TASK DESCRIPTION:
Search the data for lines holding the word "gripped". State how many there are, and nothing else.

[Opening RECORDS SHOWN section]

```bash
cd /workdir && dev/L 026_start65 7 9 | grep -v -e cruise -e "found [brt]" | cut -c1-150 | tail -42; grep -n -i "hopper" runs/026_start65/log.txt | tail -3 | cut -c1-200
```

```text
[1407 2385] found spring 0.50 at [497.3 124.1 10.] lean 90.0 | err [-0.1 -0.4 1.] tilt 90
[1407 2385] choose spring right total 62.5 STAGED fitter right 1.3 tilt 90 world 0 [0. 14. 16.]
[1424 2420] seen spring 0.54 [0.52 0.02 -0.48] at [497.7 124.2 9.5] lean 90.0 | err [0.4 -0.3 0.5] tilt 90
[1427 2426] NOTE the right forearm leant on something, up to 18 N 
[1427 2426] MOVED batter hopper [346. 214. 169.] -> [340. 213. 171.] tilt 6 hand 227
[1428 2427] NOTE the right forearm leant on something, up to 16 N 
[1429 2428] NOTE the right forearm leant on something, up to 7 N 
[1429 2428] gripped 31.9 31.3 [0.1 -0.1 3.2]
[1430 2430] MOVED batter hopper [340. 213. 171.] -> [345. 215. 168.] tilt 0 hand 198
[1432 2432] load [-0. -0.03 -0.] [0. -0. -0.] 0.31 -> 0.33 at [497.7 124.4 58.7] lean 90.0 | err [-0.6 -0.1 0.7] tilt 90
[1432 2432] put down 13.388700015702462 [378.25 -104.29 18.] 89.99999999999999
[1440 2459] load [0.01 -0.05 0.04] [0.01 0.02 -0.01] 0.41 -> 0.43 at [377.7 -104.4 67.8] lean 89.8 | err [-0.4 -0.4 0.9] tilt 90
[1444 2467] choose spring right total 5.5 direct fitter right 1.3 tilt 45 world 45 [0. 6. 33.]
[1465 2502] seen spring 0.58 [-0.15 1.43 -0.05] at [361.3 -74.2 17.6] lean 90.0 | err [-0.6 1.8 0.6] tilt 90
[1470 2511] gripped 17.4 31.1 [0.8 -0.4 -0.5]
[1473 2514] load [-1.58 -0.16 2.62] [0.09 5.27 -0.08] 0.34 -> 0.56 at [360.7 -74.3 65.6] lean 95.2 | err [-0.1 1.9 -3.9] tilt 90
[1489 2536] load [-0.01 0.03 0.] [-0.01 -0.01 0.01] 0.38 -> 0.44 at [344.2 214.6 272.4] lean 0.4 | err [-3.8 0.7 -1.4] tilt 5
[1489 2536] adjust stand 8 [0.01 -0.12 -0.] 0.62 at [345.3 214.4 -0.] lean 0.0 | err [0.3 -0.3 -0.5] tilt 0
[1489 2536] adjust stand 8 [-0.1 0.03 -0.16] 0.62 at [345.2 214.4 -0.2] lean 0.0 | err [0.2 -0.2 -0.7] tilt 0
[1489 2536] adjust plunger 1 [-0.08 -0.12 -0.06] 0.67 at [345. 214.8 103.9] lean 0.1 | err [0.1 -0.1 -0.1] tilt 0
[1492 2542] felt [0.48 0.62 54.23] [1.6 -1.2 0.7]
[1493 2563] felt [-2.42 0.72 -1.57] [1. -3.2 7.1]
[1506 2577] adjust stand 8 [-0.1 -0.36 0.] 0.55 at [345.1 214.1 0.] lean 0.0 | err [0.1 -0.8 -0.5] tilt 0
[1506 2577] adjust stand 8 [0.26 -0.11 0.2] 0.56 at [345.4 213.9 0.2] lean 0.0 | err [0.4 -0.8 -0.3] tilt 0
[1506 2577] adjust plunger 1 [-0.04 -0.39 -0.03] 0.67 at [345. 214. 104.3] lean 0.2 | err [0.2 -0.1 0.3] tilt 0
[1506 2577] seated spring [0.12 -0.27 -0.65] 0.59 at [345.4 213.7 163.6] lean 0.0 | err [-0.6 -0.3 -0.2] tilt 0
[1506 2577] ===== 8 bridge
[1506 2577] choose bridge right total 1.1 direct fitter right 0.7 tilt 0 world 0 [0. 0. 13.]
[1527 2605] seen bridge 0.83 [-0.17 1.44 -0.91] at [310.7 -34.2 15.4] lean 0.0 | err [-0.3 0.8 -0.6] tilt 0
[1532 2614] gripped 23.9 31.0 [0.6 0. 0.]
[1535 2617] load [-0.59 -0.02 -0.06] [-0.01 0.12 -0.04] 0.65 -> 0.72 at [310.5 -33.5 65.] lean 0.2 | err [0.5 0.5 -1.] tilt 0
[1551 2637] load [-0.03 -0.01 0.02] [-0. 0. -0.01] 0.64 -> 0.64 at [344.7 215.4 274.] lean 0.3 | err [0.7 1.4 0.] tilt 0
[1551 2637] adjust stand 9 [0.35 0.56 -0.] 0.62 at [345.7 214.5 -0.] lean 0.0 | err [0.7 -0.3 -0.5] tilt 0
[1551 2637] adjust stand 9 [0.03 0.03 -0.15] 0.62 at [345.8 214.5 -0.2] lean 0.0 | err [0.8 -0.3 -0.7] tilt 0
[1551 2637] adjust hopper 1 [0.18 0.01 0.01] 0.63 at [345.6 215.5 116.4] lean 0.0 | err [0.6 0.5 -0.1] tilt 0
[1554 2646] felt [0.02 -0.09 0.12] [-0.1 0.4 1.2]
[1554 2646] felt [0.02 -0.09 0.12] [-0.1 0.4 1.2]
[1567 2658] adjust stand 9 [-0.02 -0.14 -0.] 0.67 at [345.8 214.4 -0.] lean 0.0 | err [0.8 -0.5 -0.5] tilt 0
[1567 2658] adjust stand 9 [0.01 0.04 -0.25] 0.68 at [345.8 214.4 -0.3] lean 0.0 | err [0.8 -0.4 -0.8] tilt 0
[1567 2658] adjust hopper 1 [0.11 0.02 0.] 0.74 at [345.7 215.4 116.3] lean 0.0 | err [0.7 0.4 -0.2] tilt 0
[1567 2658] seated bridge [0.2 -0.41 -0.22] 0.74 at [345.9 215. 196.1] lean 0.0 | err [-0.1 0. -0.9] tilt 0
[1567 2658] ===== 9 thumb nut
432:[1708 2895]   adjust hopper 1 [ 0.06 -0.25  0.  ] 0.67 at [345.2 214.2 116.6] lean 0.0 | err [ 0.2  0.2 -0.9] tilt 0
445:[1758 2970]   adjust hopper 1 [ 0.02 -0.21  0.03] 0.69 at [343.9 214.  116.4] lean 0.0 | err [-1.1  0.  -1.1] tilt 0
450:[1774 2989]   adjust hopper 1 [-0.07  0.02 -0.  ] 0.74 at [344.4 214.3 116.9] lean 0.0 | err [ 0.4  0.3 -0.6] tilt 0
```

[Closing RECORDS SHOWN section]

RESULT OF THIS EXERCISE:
3